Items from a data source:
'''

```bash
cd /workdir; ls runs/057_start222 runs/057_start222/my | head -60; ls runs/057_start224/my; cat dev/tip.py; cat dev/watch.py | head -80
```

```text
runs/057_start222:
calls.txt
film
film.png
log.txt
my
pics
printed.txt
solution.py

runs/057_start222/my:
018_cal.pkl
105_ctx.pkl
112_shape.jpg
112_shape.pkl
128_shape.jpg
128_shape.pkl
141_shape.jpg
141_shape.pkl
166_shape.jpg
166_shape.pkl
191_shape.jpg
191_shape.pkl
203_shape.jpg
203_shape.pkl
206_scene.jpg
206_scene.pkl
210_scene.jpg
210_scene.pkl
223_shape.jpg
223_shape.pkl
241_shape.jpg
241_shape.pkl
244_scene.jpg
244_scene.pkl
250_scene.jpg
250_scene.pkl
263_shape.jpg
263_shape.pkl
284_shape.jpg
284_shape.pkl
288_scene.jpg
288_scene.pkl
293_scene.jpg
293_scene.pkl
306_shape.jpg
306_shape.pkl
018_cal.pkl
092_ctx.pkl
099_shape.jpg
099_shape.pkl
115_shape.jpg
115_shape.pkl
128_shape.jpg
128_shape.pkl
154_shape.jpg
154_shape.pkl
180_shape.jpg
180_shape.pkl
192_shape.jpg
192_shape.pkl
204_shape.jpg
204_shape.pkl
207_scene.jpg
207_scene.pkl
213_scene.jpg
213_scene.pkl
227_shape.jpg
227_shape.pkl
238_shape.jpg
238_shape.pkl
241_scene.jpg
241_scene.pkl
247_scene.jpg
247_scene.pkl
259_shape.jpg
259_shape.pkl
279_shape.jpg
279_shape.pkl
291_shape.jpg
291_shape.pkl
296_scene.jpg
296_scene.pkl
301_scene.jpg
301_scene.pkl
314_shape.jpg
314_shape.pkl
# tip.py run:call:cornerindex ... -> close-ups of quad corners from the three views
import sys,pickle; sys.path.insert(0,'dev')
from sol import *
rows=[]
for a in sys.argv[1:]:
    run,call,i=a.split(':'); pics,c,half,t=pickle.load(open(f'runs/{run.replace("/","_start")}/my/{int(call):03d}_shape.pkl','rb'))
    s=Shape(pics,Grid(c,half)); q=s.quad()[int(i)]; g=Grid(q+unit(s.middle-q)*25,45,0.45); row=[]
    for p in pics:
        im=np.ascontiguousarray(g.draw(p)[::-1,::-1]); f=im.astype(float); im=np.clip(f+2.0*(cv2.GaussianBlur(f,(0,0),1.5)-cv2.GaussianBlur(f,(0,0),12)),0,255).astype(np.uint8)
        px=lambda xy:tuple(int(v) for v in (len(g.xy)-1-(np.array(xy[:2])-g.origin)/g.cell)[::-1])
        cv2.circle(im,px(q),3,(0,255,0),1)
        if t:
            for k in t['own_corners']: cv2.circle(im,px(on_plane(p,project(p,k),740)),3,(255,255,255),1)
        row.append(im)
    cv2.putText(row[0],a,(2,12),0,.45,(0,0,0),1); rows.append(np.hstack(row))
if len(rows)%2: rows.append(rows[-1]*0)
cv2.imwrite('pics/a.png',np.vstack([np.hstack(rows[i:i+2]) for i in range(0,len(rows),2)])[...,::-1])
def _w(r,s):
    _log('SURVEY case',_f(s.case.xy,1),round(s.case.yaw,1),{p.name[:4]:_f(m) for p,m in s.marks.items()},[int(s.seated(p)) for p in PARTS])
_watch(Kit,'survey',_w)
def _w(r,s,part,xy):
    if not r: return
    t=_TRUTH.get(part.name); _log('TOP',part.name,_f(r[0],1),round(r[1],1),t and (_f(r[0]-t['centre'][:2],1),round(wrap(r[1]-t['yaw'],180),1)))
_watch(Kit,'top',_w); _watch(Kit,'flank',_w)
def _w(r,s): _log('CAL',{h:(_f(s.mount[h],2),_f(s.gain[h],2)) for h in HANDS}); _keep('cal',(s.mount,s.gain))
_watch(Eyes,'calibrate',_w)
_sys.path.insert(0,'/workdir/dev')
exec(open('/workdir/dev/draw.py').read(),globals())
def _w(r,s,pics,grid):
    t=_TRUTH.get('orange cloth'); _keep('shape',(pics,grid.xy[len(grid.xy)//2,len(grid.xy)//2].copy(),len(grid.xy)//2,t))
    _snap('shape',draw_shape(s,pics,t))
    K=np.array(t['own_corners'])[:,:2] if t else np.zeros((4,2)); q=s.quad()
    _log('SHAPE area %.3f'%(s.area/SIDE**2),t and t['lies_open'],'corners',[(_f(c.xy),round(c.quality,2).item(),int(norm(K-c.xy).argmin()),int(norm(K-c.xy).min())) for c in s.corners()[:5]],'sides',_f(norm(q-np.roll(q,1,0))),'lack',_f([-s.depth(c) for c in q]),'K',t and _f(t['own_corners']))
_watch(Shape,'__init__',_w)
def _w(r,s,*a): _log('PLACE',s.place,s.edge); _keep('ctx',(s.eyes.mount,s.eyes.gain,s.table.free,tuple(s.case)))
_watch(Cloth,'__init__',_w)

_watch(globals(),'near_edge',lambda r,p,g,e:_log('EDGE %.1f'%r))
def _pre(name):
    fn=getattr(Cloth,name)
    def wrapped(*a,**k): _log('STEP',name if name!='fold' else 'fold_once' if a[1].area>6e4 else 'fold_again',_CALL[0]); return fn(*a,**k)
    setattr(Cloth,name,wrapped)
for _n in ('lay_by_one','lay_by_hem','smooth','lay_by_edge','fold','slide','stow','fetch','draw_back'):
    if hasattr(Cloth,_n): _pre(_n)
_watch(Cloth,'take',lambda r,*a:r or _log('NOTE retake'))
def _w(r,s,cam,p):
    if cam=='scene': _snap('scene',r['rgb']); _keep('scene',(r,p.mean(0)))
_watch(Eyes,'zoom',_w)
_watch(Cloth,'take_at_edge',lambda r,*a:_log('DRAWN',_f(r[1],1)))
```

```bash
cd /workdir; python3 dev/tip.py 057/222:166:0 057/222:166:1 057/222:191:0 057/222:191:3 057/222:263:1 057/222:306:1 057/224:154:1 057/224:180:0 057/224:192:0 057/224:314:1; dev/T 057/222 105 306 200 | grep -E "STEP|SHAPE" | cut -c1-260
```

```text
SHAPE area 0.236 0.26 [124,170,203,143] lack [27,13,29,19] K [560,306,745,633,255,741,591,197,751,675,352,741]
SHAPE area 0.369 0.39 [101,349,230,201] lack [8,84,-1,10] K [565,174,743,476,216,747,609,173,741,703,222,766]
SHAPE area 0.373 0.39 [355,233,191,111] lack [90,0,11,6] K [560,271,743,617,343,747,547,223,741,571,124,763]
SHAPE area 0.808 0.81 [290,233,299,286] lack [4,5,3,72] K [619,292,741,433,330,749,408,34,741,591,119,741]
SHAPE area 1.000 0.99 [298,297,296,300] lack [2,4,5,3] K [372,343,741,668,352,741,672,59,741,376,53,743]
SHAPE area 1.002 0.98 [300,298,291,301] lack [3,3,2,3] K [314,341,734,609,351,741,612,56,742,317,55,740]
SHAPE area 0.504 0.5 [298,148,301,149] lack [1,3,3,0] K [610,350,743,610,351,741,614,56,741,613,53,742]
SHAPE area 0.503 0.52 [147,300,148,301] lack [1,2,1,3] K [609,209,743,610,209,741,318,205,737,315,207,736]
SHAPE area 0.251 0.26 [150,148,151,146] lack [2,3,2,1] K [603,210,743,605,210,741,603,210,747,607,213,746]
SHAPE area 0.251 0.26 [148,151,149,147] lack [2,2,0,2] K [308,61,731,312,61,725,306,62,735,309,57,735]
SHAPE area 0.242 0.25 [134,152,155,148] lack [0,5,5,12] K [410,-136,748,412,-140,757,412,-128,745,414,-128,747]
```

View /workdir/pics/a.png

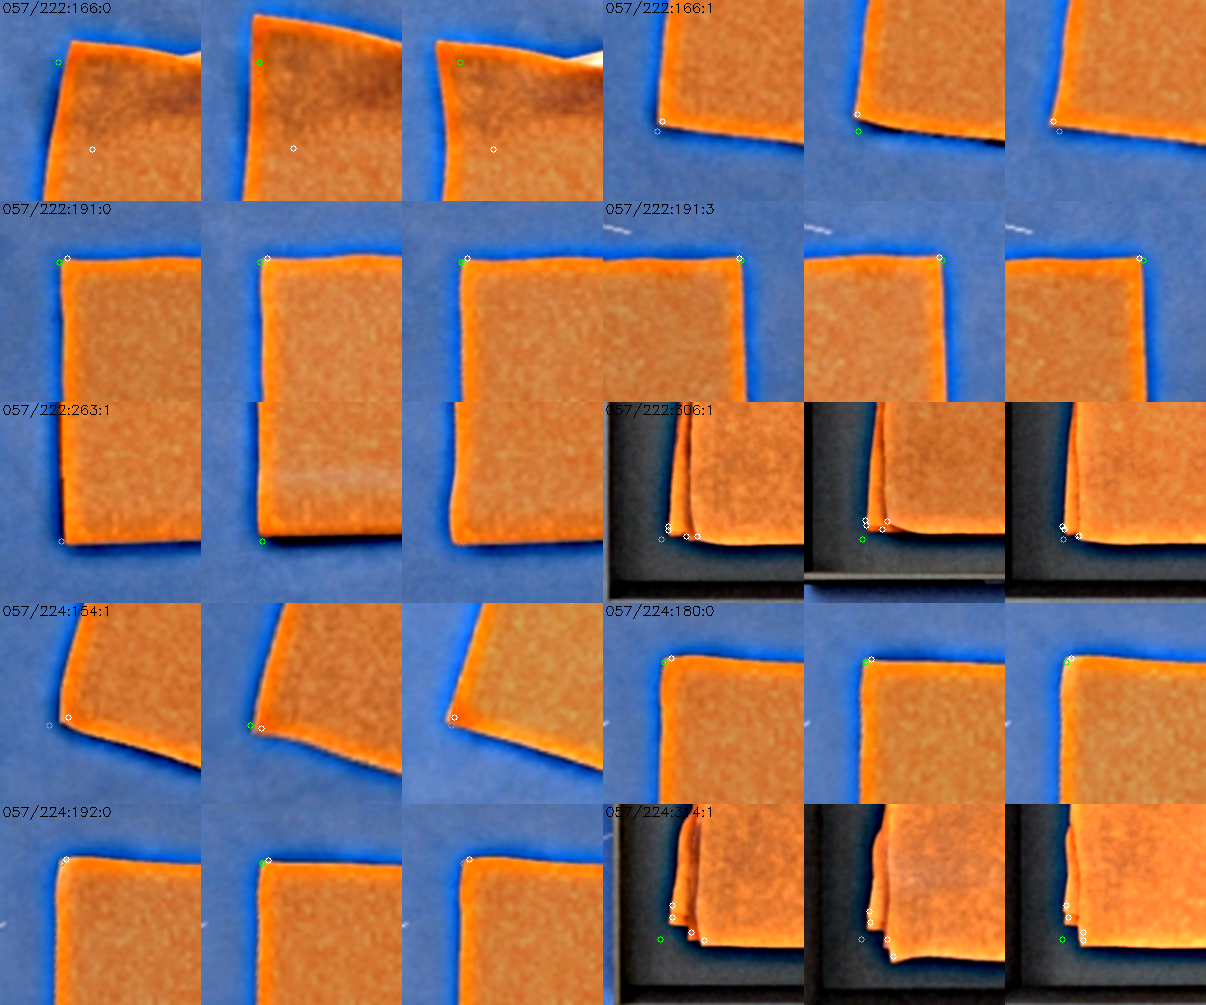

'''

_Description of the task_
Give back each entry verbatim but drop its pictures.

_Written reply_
```bash
cd /workdir; ls runs/057_start222 runs/057_start222/my | head -60; ls runs/057_start224/my; cat dev/tip.py; cat dev/watch.py | head -80
```

```text
runs/057_start222:
calls.txt
film
film.png
log.txt
my
pics
printed.txt
solution.py

runs/057_start222/my:
018_cal.pkl
105_ctx.pkl
112_shape.jpg
112_shape.pkl
128_shape.jpg
128_shape.pkl
141_shape.jpg
141_shape.pkl
166_shape.jpg
166_shape.pkl
191_shape.jpg
191_shape.pkl
203_shape.jpg
203_shape.pkl
206_scene.jpg
206_scene.pkl
210_scene.jpg
210_scene.pkl
223_shape.jpg
223_shape.pkl
241_shape.jpg
241_shape.pkl
244_scene.jpg
244_scene.pkl
250_scene.jpg
250_scene.pkl
263_shape.jpg
263_shape.pkl
284_shape.jpg
284_shape.pkl
288_scene.jpg
288_scene.pkl
293_scene.jpg
293_scene.pkl
306_shape.jpg
306_shape.pkl
018_cal.pkl
092_ctx.pkl
099_shape.jpg
099_shape.pkl
115_shape.jpg
115_shape.pkl
128_shape.jpg
128_shape.pkl
154_shape.jpg
154_shape.pkl
180_shape.jpg
180_shape.pkl
192_shape.jpg
192_shape.pkl
204_shape.jpg
204_shape.pkl
207_scene.jpg
207_scene.pkl
213_scene.jpg
213_scene.pkl
227_shape.jpg
227_shape.pkl
238_shape.jpg
238_shape.pkl
241_scene.jpg
241_scene.pkl
247_scene.jpg
247_scene.pkl
259_shape.jpg
259_shape.pkl
279_shape.jpg
279_shape.pkl
291_shape.jpg
291_shape.pkl
296_scene.jpg
296_scene.pkl
301_scene.jpg
301_scene.pkl
314_shape.jpg
314_shape.pkl
# tip.py run:call:cornerindex ... -> close-ups of quad corners from the three views
import sys,pickle; sys.path.insert(0,'dev')
from sol import *
rows=[]
for a in sys.argv[1:]:
    run,call,i=a.split(':'); pics,c,half,t=pickle.load(open(f'runs/{run.replace("/","_start")}/my/{int(call):03d}_shape.pkl','rb'))
    s=Shape(pics,Grid(c,half)); q=s.quad()[int(i)]; g=Grid(q+unit(s.middle-q)*25,45,0.45); row=[]
    for p in pics:
        im=np.ascontiguousarray(g.draw(p)[::-1,::-1]); f=im.astype(float); im=np.clip(f+2.0*(cv2.GaussianBlur(f,(0,0),1.5)-cv2.GaussianBlur(f,(0,0),12)),0,255).astype(np.uint8)
        px=lambda xy:tuple(int(v) for v in (len(g.xy)-1-(np.array(xy[:2])-g.origin)/g.cell)[::-1])
        cv2.circle(im,px(q),3,(0,255,0),1)
        if t:
            for k in t['own_corners']: cv2.circle(im,px(on_plane(p,project(p,k),740)),3,(255,255,255),1)
        row.append(im)
    cv2.putText(row[0],a,(2,12),0,.45,(0,0,0),1); rows.append(np.hstack(row))
if len(rows)%2: rows.append(rows[-1]*0)
cv2.imwrite('pics/a.png',np.vstack([np.hstack(rows[i:i+2]) for i in range(0,len(rows),2)])[...,::-1])
def _w(r,s):
    _log('SURVEY case',_f(s.case.xy,1),round(s.case.yaw,1),{p.name[:4]:_f(m) for p,m in s.marks.items()},[int(s.seated(p)) for p in PARTS])
_watch(Kit,'survey',_w)
def _w(r,s,part,xy):
    if not r: return
    t=_TRUTH.get(part.name); _log('TOP',part.name,_f(r[0],1),round(r[1],1),t and (_f(r[0]-t['centre'][:2],1),round(wrap(r[1]-t['yaw'],180),1)))
_watch(Kit,'top',_w); _watch(Kit,'flank',_w)
def _w(r,s): _log('CAL',{h:(_f(s.mount[h],2),_f(s.gain[h],2)) for h in HANDS}); _keep('cal',(s.mount,s.gain))
_watch(Eyes,'calibrate',_w)
_sys.path.insert(0,'/workdir/dev')
exec(open('/workdir/dev/draw.py').read(),globals())
def _w(r,s,pics,grid):
    t=_TRUTH.get('orange cloth'); _keep('shape',(pics,grid.xy[len(grid.xy)//2,len(grid.xy)//2].copy(),len(grid.xy)//2,t))
    _snap('shape',draw_shape(s,pics,t))
    K=np.array(t['own_corners'])[:,:2] if t else np.zeros((4,2)); q=s.quad()
    _log('SHAPE area %.3f'%(s.area/SIDE**2),t and t['lies_open'],'corners',[(_f(c.xy),round(c.quality,2).item(),int(norm(K-c.xy).argmin()),int(norm(K-c.xy).min())) for c in s.corners()[:5]],'sides',_f(norm(q-np.roll(q,1,0))),'lack',_f([-s.depth(c) for c in q]),'K',t and _f(t['own_corners']))
_watch(Shape,'__init__',_w)
def _w(r,s,*a): _log('PLACE',s.place,s.edge); _keep('ctx',(s.eyes.mount,s.eyes.gain,s.table.free,tuple(s.case)))
_watch(Cloth,'__init__',_w)

_watch(globals(),'near_edge',lambda r,p,g,e:_log('EDGE %.1f'%r))
def _pre(name):
    fn=getattr(Cloth,name)
    def wrapped(*a,**k): _log('STEP',name if name!='fold' else 'fold_once' if a[1].area>6e4 else 'fold_again',_CALL[0]); return fn(*a,**k)
    setattr(Cloth,name,wrapped)
for _n in ('lay_by_one','lay_by_hem','smooth','lay_by_edge','fold','slide','stow','fetch','draw_back'):
    if hasattr(Cloth,_n): _pre(_n)
_watch(Cloth,'take',lambda r,*a:r or _log('NOTE retake'))
def _w(r,s,cam,p):
    if cam=='scene': _snap('scene',r['rgb']); _keep('scene',(r,p.mean(0)))
_watch(Eyes,'zoom',_w)
_watch(Cloth,'take_at_edge',lambda r,*a:_log('DRAWN',_f(r[1],1)))
```

```bash
cd /workdir; python3 dev/tip.py 057/222:166:0 057/222:166:1 057/222:191:0 057/222:191:3 057/222:263:1 057/222:306:1 057/224:154:1 057/224:180:0 057/224:192:0 057/224:314:1; dev/T 057/222 105 306 200 | grep -E "STEP|SHAPE" | cut -c1-260
```

```text
SHAPE area 0.236 0.26 [124,170,203,143] lack [27,13,29,19] K [560,306,745,633,255,741,591,197,751,675,352,741]
SHAPE area 0.369 0.39 [101,349,230,201] lack [8,84,-1,10] K [565,174,743,476,216,747,609,173,741,703,222,766]
SHAPE area 0.373 0.39 [355,233,191,111] lack [90,0,11,6] K [560,271,743,617,343,747,547,223,741,571,124,763]
SHAPE area 0.808 0.81 [290,233,299,286] lack [4,5,3,72] K [619,292,741,433,330,749,408,34,741,591,119,741]
SHAPE area 1.000 0.99 [298,297,296,300] lack [2,4,5,3] K [372,343,741,668,352,741,672,59,741,376,53,743]
SHAPE area 1.002 0.98 [300,298,291,301] lack [3,3,2,3] K [314,341,734,609,351,741,612,56,742,317,55,740]
SHAPE area 0.504 0.5 [298,148,301,149] lack [1,3,3,0] K [610,350,743,610,351,741,614,56,741,613,53,742]
SHAPE area 0.503 0.52 [147,300,148,301] lack [1,2,1,3] K [609,209,743,610,209,741,318,205,737,315,207,736]
SHAPE area 0.251 0.26 [150,148,151,146] lack [2,3,2,1] K [603,210,743,605,210,741,603,210,747,607,213,746]
SHAPE area 0.251 0.26 [148,151,149,147] lack [2,2,0,2] K [308,61,731,312,61,725,306,62,735,309,57,735]
SHAPE area 0.242 0.25 [134,152,155,148] lack [0,5,5,12] K [410,-136,748,412,-140,757,412,-128,745,414,-128,747]
```

View /workdir/pics/a.png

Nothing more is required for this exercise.